Just preparing a simple meal takes the use of quite a bit of technology we no longer even think about consciously. We set the temperature of the oven, we open cans with an opener that stops when it has cut the whole lid, we thaw, warm up, and cook with the microwave oven. Then we set the oven temperature and time, set the electric range “burner" and use the TV remote control to choose one of a quadzillion TV channels while we are waiting for all those robot servants to finish your work.
Then tomorrow morning, when it is cold, we use the car's remote control to start the engine so it will warm up the car and then you will go get in it and set the GPS to tell you how to get to a  location. On the way there, you go to an ATM, swipe your card, receive the proper amount of money and a receipt telling you how much you took and how much you have left.  Oddly enough the ATM isn't nearly as embarrassed as you are at the size of your account. Robots are discreet that way.
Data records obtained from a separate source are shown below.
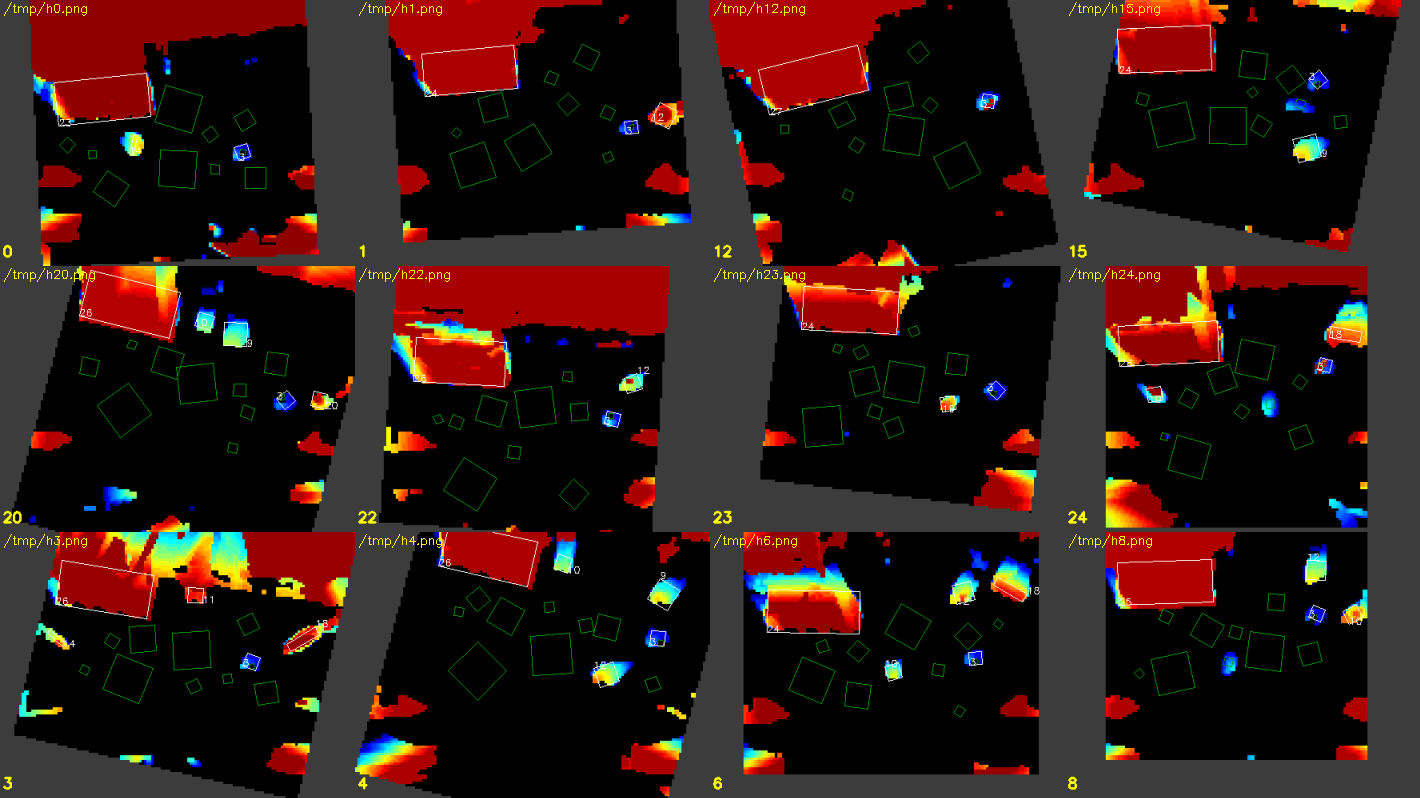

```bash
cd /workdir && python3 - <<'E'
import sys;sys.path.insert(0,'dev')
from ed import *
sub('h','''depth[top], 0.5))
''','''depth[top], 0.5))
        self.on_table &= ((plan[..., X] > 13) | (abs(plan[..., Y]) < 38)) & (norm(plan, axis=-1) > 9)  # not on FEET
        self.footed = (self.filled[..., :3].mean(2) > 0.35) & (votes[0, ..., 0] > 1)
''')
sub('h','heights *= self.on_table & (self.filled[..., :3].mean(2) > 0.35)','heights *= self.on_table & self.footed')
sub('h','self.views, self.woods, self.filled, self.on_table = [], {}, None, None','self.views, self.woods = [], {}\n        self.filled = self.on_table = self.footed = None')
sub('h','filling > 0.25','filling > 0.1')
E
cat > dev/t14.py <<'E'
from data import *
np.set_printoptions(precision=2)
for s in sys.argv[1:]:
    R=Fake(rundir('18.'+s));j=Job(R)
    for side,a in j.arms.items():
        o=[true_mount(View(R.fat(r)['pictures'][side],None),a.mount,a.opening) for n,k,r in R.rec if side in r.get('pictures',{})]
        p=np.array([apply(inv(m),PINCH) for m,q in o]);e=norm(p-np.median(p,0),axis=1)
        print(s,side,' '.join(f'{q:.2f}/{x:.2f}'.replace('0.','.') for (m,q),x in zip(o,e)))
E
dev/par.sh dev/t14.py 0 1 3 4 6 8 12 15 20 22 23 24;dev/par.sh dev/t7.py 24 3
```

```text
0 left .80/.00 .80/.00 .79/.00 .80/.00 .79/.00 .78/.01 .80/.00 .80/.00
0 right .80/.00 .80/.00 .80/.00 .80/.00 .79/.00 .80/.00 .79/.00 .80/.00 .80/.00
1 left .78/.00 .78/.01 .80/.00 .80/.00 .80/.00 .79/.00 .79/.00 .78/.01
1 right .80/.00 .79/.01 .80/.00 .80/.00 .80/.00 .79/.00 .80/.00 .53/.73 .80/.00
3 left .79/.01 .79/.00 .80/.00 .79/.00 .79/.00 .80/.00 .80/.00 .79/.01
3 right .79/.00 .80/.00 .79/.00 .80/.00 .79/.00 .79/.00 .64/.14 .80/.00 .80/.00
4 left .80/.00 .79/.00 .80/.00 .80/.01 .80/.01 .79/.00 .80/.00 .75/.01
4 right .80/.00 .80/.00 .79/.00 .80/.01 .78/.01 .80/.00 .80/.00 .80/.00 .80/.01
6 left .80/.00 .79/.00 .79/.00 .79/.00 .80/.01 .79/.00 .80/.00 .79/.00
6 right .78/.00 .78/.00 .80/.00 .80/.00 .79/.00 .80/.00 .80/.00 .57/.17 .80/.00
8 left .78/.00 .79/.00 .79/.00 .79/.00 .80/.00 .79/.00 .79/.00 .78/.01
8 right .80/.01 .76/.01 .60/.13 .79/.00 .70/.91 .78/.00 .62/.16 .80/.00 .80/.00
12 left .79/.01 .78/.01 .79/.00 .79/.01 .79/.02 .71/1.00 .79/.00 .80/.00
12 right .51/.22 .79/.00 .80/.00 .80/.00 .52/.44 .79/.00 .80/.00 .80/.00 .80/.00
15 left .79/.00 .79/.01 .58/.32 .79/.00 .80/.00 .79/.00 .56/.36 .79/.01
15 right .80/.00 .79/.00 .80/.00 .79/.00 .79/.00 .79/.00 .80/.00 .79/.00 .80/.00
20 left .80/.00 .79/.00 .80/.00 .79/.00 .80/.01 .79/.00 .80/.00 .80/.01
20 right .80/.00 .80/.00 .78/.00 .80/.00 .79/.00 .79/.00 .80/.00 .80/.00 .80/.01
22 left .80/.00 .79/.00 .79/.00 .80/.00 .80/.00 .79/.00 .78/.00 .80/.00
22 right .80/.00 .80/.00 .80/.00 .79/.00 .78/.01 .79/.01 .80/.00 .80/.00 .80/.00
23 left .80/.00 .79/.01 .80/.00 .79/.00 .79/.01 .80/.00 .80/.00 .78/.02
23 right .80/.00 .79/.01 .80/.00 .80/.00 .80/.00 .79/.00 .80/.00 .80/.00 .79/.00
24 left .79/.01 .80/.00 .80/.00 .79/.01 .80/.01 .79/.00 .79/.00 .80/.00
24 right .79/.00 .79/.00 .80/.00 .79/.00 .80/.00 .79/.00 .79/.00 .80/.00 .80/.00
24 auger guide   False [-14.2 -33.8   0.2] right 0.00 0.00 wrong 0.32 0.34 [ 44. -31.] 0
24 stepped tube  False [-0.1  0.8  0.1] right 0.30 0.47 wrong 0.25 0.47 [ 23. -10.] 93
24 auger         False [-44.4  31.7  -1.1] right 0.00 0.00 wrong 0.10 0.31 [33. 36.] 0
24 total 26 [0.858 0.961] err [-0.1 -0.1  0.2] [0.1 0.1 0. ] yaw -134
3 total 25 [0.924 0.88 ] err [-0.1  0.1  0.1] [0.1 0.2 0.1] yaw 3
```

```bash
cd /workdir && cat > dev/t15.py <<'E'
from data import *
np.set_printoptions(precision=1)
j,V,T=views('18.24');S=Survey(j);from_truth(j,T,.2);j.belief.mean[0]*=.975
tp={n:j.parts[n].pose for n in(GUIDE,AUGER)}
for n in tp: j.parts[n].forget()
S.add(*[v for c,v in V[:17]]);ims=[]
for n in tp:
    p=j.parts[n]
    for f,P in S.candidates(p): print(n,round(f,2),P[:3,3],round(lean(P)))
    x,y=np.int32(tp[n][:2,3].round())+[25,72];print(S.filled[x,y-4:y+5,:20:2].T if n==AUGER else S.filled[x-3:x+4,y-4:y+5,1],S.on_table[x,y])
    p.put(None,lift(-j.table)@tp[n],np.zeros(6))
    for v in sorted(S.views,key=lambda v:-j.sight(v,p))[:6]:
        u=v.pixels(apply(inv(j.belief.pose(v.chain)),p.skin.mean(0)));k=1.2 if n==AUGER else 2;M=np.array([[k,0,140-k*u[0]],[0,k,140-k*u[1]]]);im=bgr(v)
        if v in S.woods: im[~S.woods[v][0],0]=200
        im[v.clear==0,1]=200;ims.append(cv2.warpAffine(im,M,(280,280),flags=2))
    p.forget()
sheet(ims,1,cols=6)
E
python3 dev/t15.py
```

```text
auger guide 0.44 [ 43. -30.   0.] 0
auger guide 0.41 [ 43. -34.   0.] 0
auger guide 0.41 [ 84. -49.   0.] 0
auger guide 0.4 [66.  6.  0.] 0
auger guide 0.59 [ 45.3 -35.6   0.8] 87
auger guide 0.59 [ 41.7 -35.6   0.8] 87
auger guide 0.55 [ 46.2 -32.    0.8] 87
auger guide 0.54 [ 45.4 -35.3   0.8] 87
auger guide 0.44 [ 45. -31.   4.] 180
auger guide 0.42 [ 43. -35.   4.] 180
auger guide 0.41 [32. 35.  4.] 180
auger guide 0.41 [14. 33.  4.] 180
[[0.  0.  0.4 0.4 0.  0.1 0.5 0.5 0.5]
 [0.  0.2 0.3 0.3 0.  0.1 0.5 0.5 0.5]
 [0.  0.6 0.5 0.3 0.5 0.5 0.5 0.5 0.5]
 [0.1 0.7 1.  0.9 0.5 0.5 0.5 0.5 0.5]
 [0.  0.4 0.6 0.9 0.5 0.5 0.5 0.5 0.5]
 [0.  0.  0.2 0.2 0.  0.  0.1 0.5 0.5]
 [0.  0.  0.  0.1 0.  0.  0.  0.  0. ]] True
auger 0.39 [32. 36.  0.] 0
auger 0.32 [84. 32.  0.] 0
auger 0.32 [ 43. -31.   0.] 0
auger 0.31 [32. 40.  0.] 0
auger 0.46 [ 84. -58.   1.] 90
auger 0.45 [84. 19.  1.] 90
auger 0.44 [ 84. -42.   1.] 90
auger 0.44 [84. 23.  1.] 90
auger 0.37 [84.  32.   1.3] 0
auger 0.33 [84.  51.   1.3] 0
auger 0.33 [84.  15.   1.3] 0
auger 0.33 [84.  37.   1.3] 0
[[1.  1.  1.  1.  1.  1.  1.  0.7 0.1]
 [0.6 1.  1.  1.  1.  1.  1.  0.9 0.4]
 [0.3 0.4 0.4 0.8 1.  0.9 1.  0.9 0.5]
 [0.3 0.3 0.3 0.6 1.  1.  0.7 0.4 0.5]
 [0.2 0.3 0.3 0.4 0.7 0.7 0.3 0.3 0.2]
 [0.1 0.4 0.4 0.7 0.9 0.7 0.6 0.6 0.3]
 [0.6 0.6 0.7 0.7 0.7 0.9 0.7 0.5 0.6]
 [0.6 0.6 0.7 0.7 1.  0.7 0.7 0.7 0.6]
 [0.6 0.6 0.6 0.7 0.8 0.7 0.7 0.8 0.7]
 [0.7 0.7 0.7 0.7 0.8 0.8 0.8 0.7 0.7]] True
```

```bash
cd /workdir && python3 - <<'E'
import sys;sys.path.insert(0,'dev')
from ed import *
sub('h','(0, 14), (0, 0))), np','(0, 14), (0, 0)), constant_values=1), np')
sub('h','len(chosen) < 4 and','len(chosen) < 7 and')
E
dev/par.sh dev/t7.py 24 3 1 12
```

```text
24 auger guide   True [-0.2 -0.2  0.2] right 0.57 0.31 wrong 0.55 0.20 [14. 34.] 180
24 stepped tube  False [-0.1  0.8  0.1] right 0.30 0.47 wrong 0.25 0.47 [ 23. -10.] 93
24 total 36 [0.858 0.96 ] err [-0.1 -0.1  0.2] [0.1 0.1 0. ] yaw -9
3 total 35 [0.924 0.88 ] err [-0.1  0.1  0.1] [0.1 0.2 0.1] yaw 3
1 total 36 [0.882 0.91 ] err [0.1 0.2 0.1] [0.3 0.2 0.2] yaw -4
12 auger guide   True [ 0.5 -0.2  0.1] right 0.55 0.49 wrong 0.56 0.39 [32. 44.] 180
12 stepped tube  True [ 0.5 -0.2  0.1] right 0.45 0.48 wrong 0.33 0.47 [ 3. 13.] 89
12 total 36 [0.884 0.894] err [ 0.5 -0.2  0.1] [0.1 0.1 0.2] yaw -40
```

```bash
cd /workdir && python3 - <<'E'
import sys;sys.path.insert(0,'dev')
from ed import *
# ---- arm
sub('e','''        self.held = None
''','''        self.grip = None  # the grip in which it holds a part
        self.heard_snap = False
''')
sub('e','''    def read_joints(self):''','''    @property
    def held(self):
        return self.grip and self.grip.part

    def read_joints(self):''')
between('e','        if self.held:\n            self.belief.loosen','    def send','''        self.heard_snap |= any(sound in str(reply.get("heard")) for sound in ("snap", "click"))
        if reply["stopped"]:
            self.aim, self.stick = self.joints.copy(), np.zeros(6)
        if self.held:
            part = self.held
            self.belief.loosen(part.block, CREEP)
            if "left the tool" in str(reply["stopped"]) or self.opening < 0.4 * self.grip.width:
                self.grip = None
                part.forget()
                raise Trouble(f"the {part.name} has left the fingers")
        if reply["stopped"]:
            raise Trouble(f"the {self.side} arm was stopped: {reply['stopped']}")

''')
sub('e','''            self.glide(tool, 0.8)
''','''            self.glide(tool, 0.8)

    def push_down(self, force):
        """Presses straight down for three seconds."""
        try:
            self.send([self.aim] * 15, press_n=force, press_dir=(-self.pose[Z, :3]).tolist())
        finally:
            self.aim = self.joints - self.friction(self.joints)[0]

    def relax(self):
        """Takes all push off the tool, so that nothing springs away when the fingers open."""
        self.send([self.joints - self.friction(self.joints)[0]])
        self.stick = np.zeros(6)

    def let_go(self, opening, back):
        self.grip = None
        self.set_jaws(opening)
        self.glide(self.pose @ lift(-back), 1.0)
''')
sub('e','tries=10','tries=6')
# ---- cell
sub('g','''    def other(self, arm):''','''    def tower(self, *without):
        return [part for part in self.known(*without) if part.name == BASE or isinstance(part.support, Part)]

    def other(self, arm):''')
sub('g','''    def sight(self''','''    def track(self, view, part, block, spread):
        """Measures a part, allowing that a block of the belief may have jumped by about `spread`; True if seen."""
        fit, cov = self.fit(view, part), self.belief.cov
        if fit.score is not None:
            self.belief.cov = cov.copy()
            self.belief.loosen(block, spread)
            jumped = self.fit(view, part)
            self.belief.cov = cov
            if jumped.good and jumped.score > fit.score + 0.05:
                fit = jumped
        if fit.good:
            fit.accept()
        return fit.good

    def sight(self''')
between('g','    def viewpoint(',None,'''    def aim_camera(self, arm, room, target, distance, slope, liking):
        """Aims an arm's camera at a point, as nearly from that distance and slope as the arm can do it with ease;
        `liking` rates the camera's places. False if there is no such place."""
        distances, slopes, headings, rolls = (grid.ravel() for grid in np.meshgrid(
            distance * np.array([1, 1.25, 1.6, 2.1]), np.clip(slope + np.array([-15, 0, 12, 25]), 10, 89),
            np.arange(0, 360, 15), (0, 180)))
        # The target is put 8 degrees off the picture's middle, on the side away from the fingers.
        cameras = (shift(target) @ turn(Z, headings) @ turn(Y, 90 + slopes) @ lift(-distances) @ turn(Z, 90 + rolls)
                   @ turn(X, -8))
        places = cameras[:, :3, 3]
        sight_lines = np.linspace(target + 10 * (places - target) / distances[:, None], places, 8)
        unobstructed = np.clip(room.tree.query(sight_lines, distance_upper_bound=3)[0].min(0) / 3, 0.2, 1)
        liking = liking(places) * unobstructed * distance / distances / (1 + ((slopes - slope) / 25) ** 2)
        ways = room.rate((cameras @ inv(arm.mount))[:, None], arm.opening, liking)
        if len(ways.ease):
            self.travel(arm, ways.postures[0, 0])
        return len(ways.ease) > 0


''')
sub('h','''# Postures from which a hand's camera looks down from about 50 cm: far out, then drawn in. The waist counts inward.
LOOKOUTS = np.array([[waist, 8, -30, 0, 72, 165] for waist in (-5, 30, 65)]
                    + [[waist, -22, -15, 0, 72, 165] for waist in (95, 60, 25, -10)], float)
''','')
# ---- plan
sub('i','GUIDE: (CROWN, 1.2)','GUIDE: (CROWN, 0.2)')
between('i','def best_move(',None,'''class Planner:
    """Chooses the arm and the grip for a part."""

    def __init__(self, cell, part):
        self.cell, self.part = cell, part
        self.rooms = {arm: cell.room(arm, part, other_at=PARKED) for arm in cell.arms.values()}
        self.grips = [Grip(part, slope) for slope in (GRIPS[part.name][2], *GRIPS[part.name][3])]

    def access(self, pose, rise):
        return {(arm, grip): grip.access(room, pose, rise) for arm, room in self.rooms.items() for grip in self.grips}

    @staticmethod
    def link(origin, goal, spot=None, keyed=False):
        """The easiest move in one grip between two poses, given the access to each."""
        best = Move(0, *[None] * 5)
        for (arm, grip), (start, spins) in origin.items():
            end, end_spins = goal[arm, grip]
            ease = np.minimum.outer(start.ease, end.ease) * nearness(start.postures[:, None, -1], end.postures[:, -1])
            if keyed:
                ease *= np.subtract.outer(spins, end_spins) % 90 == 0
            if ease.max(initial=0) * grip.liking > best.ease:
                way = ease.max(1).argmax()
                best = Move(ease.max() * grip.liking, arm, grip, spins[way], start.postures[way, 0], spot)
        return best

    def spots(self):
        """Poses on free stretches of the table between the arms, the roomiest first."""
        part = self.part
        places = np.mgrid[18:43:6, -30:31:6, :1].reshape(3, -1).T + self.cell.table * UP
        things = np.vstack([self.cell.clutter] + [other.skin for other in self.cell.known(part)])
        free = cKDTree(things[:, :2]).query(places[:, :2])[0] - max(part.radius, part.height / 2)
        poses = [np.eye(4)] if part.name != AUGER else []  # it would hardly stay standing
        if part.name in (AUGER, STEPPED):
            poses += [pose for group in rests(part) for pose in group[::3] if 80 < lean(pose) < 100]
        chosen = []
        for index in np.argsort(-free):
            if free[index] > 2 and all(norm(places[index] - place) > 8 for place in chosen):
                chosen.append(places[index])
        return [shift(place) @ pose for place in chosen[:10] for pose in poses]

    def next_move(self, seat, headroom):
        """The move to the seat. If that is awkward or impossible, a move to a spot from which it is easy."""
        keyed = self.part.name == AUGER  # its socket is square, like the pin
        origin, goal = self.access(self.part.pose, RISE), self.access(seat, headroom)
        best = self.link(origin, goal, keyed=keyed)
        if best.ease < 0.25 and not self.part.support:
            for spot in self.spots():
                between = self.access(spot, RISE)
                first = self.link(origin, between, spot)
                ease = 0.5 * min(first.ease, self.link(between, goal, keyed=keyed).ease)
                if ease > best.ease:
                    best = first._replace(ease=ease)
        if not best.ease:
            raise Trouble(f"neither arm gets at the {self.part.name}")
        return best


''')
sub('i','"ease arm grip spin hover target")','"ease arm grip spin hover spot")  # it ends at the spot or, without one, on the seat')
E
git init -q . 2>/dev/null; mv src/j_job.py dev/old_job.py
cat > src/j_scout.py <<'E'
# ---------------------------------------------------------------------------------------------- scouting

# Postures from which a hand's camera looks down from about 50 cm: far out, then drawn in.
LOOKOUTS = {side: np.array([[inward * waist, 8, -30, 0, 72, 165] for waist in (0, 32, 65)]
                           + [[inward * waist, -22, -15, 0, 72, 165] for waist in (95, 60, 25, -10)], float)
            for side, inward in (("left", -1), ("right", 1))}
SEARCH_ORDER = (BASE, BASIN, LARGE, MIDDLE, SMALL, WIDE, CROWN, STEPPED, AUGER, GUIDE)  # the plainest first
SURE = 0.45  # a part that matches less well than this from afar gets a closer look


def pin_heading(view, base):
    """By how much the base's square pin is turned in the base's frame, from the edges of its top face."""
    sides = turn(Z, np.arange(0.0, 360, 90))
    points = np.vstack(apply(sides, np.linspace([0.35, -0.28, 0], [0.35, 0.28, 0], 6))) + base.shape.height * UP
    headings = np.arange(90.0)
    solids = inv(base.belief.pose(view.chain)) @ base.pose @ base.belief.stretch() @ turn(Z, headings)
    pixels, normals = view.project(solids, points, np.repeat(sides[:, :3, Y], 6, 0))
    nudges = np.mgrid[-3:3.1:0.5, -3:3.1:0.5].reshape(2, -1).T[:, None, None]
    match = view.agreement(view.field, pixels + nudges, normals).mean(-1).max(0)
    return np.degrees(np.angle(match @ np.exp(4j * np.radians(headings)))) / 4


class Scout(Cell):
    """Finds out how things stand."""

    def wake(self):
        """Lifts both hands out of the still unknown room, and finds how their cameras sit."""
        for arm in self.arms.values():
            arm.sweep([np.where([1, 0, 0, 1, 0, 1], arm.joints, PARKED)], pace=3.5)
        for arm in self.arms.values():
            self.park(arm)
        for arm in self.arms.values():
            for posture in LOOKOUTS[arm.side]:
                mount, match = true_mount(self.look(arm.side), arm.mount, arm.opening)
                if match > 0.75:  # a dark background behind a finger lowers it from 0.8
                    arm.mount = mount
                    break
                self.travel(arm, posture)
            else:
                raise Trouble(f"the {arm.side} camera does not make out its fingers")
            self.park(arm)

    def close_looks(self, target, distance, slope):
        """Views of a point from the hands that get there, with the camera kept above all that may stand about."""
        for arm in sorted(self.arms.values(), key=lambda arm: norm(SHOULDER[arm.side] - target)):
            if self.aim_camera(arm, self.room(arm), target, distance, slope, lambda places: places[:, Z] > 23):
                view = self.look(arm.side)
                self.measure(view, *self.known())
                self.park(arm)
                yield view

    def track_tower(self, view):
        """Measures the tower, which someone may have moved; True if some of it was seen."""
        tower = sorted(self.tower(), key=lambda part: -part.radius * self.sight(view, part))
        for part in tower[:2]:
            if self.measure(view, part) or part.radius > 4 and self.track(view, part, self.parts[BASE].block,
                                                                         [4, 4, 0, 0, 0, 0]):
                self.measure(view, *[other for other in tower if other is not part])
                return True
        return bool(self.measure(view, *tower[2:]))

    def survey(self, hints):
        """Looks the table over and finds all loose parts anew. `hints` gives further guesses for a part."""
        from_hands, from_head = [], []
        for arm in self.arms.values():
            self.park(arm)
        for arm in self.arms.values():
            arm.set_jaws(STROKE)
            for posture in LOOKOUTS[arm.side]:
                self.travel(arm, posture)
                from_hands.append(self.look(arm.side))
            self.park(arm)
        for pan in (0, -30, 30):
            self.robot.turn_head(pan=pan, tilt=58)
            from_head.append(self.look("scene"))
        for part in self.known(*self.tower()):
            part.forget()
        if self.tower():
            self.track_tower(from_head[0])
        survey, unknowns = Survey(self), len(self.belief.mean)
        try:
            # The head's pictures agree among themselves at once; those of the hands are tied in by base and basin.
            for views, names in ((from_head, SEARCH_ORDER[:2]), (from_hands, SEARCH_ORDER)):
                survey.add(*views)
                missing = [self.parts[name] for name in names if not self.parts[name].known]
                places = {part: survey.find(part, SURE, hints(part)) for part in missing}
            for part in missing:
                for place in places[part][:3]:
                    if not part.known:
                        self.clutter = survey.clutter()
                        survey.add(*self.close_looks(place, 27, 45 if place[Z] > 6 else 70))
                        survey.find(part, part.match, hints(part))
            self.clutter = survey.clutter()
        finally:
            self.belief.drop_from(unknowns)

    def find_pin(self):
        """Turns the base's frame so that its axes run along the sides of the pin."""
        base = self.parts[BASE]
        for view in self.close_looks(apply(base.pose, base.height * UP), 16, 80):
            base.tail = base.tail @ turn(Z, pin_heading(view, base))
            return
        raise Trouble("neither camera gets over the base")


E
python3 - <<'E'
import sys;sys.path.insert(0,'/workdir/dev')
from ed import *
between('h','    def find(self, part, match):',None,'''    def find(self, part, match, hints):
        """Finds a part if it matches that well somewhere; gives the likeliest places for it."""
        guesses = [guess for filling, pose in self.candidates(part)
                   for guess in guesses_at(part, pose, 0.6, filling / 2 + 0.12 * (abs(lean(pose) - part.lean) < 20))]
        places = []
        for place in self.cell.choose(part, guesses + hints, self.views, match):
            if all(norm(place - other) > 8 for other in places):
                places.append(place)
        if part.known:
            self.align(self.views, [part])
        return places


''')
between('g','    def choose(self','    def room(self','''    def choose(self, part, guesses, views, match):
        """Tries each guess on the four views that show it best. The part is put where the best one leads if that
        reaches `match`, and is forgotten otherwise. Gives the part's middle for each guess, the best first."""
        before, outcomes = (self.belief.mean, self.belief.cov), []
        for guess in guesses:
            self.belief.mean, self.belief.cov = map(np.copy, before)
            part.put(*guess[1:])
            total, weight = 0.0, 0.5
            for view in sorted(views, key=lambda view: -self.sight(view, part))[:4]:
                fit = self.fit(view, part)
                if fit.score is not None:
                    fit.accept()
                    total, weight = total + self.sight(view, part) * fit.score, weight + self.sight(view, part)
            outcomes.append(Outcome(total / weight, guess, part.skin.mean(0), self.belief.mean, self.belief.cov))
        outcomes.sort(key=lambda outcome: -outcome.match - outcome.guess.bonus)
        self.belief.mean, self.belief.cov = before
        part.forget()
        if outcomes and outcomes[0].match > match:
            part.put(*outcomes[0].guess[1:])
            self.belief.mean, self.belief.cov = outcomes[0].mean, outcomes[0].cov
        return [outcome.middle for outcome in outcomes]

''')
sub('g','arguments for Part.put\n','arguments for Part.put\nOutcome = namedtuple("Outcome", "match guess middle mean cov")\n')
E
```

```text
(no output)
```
Please do not think I am against all this technology. I am not one of the troglodytes in public office who think they can still fool all the people all the time and do not realize YouTube has probably caught them on the Appalachia Trail. Nosir, I believe in technology. I am such a tech fool that I have even tried to have a tech from India understand American English and fix a problem for me.
I just wish my computer knew that “I" am supposed to tell “it" what to do – not the other way around.